22 Eylül 2019

Çöpleriyle baş edemeyenler

Cumhuriyet, 22 Eylül 2019
STUTTGART – AHMET ARPAD

Stuttgartlılar her hafta kapılarının önünü süpürmeye meraklıdır. Diyelim ki on daireli bir apartmanda oturuyorsunuz, on haftada bir cuma veya cumartesi günleri apartmanın önündeki kaldırımı temizlemek zorundasınız. Kiracının bu görevini (!) yerine getirmemesi kira sözleşmesinin iptaline neden olabilir! Stuttgart'ta ilçeler arasında bir 'temizlik yarışması' düzenleniyor! Her yıl martla ekim arasında anaokullarından liselere, genç-yaşlı gruplarından derneklere sayısız katılımcı önceden belirlenen haftalarda semtinin sokaklarını, meydanlarını ve parklarını temizlemeye çıkıyor. Böylece on binlerce ton çöp toplanıyor. En çok çöpü toplayan gruplar ödüllendiriliyor! Belediyenin bu girişimden amacı insanları daha çocuk yaşta çevre temizliğine alıştırmak.
 

Ancak madalyonun bir de öteki yüzü var.
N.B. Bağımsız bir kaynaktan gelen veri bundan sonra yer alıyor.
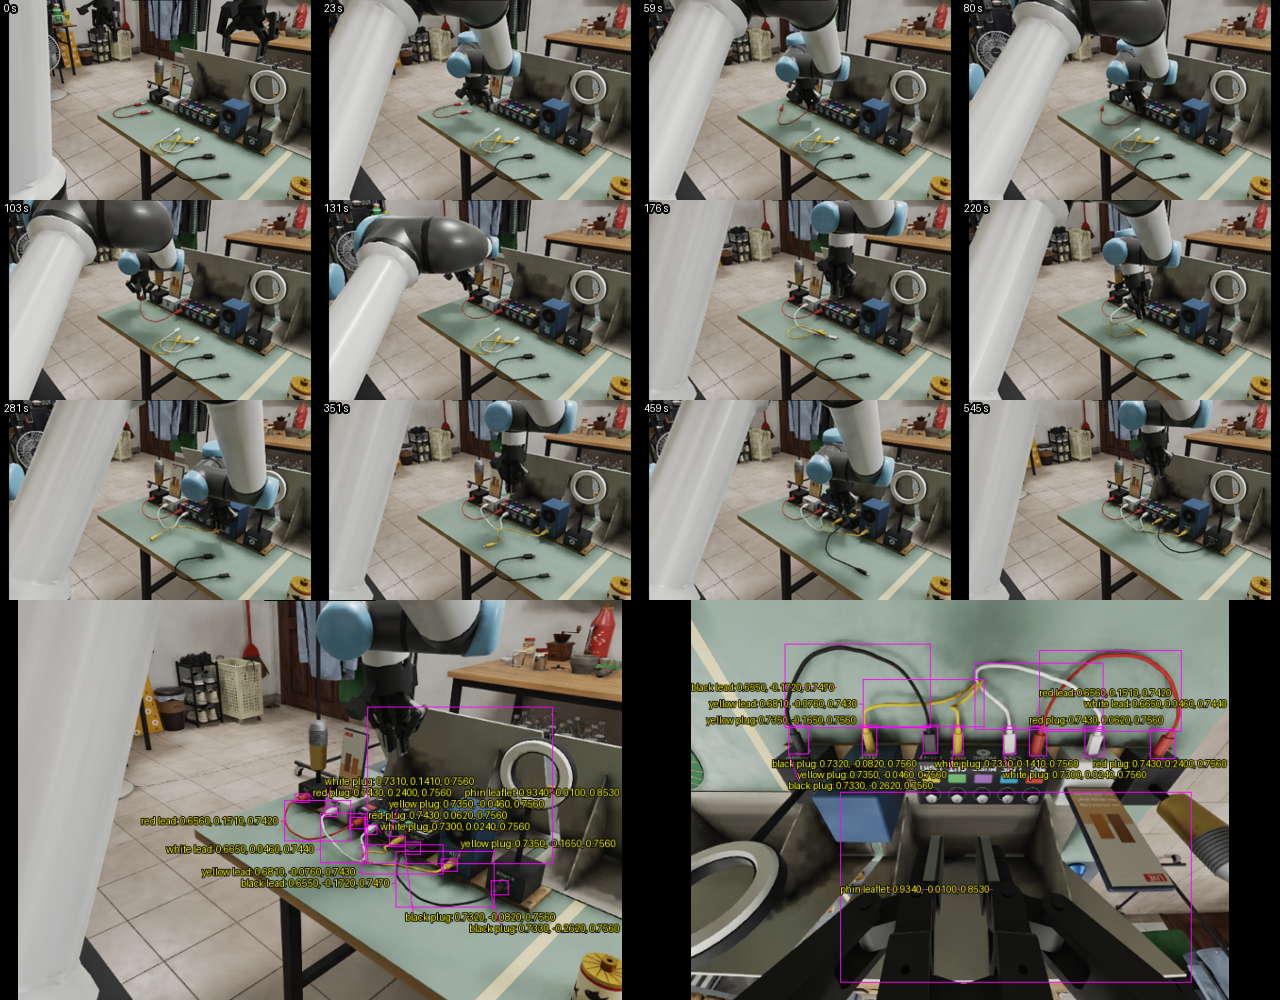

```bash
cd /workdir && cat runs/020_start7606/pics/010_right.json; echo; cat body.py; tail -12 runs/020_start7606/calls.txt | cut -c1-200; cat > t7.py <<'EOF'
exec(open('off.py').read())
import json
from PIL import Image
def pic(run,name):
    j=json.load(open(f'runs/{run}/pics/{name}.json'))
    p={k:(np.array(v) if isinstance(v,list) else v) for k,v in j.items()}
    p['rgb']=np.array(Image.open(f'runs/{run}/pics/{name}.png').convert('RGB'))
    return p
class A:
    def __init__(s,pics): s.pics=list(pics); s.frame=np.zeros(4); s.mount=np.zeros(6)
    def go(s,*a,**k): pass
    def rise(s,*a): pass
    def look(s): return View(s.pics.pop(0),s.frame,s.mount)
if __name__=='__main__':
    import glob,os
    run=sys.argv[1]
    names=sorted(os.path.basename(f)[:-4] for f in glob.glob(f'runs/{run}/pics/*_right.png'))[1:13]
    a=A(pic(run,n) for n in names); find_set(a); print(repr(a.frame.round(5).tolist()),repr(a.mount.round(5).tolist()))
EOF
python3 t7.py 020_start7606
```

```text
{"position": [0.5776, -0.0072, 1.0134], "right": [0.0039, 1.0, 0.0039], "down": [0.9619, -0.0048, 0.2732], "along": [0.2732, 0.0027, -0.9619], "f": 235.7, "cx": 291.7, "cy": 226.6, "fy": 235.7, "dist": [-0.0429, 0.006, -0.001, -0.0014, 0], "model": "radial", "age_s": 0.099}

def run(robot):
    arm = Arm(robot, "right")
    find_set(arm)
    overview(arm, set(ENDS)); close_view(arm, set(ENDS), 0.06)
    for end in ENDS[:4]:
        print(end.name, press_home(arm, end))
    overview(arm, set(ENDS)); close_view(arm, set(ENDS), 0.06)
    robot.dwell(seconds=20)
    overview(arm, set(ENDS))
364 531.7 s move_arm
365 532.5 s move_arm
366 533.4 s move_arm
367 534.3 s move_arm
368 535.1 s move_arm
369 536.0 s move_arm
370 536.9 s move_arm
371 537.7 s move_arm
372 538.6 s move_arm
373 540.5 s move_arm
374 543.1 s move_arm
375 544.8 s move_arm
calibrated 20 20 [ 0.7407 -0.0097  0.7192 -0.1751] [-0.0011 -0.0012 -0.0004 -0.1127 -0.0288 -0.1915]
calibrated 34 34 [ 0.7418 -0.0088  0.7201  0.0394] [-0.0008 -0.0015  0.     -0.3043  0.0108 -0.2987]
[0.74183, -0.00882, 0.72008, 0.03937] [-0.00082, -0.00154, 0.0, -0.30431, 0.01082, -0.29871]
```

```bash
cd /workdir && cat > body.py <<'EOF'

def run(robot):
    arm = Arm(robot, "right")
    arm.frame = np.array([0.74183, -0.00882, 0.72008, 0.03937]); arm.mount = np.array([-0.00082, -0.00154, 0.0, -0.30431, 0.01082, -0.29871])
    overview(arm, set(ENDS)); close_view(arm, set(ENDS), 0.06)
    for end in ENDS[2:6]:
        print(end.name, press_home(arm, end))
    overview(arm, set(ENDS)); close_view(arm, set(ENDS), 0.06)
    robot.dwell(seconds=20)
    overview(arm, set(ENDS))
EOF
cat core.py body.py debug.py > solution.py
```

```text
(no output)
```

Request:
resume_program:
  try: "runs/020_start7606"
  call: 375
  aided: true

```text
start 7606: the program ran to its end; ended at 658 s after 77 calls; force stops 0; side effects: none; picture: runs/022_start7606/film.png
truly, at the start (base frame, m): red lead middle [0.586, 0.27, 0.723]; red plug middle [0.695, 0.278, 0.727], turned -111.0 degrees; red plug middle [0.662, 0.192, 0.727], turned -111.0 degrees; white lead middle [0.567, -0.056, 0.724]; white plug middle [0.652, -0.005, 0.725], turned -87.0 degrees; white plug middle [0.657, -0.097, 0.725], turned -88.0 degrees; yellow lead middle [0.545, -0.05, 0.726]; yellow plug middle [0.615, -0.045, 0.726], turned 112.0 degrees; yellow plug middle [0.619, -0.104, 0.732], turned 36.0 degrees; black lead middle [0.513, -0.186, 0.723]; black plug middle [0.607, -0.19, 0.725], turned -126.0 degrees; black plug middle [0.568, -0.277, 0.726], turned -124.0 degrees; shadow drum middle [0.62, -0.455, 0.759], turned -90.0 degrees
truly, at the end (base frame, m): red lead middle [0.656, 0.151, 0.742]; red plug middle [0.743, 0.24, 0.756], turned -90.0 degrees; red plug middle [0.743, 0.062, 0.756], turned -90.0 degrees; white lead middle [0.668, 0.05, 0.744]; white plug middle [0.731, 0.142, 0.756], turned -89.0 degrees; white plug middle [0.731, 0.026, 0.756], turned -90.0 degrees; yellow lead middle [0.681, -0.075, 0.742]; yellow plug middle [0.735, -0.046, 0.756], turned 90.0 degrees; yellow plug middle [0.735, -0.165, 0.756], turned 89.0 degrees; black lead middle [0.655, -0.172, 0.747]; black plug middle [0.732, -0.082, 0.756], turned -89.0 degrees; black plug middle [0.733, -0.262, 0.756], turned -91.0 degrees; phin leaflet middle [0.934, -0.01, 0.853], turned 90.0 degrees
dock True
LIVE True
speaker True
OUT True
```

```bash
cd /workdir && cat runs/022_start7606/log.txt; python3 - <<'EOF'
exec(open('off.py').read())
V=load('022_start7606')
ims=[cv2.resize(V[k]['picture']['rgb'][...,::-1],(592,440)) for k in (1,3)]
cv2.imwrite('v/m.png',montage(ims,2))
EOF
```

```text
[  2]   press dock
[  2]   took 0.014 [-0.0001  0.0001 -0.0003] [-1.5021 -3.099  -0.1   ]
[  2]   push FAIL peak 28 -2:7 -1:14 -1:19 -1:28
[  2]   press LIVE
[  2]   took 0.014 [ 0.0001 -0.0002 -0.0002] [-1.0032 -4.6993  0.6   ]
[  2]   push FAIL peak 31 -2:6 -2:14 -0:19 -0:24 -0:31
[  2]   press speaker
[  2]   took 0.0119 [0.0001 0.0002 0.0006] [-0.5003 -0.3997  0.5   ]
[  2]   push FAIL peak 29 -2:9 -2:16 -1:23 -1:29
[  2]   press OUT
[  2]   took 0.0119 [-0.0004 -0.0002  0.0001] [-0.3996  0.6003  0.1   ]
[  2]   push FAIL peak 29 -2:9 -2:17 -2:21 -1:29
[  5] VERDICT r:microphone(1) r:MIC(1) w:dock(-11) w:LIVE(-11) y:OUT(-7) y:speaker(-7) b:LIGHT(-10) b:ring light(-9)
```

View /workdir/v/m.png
Siz Stuttgart'ın merkezini büyük bir etkinliğin ardından görün! Kentin göbeğindeki Schloss alanı, çevresindeki parklar, cadde ve sokaklarla gezi yolları binlerce insanın katılmış olduğu açık hava etkinliklerinin sabahında çöp dolu! Eğlenmişler, ancak yanlarında getirdikleri şişeleri, tabakları, kâğıtları, torbaları oturdukları yere öyle bırakıp gitmişler! Hele havai fişekli bir yılbaşı gecesinin ardından on binlerden geri kalan çöp kentin göbeğinde tepecikler oluşturuyor. Ancak diğer günlerde de kentin kalabalık köşelerinde sağ sol 'kullan ve at' karton ve plastik bardaklar, kâğıt mendiller, dondurma kapları, burger ve pizza kutuları dolu.
 

Federal Çevre Bakanlığı'nın açıklamalarına göre ülkede 2000 yılında kişi başına 458 kilo ev çöpü düşerken bu rakam 2017'de 565 kiloya çıkmış! Yine aynı bakanlığa göre saat başı 320 bin kâğıt bardak kullanılıyor. Bir yıl içinde 2,8 milyar! Otobüs, tramvay duraklarında sigara izmaritleri arasında yürüyorsunuz. Düzinelerle çöpçünün sabah erkenden temizlediği alan ve caddeler akşama doğru yine eski haline dönüyor!
 

Her yıl 300 milyon ton plastik
Kent kirliliği Berlin veya Frankfurt gibi büyük kentlerde daha da aşırı. Sadece kaldırımlar, sokak ve caddeler değil, herkesin kullandığı parklar ve yeşil alanlar da bir 'çöp kutusu'. İnsanlar tek kâğıt mendil ve karton bardak atsa yine de iyi, eski mobilyaları, otomobil lastiklerini kaldırıma veya ormanlara bırakanlar artık parmakla gösterilmiyor! Büyük kentlerde belediyeler bu sorumsuzluğun altından kalkamıyor.
 

Federal Almanya Çevre Bakanı Svenja Schulze şöyle diyor: "İnsanlık her yıl 300 milyon ton plastik üretiyor. Lego taşlarından yoğurt kabına, bahçe iskemlelerinden balıkçı ağlarına, bisiklet tekerleklerinden tuvalet kapaklarına, otomobil yedek parçalarından cep telefonlarına..." Bakana göre toplam çöp kamyonlara yüklense konvoy yeryüzünü üç kez dolanır.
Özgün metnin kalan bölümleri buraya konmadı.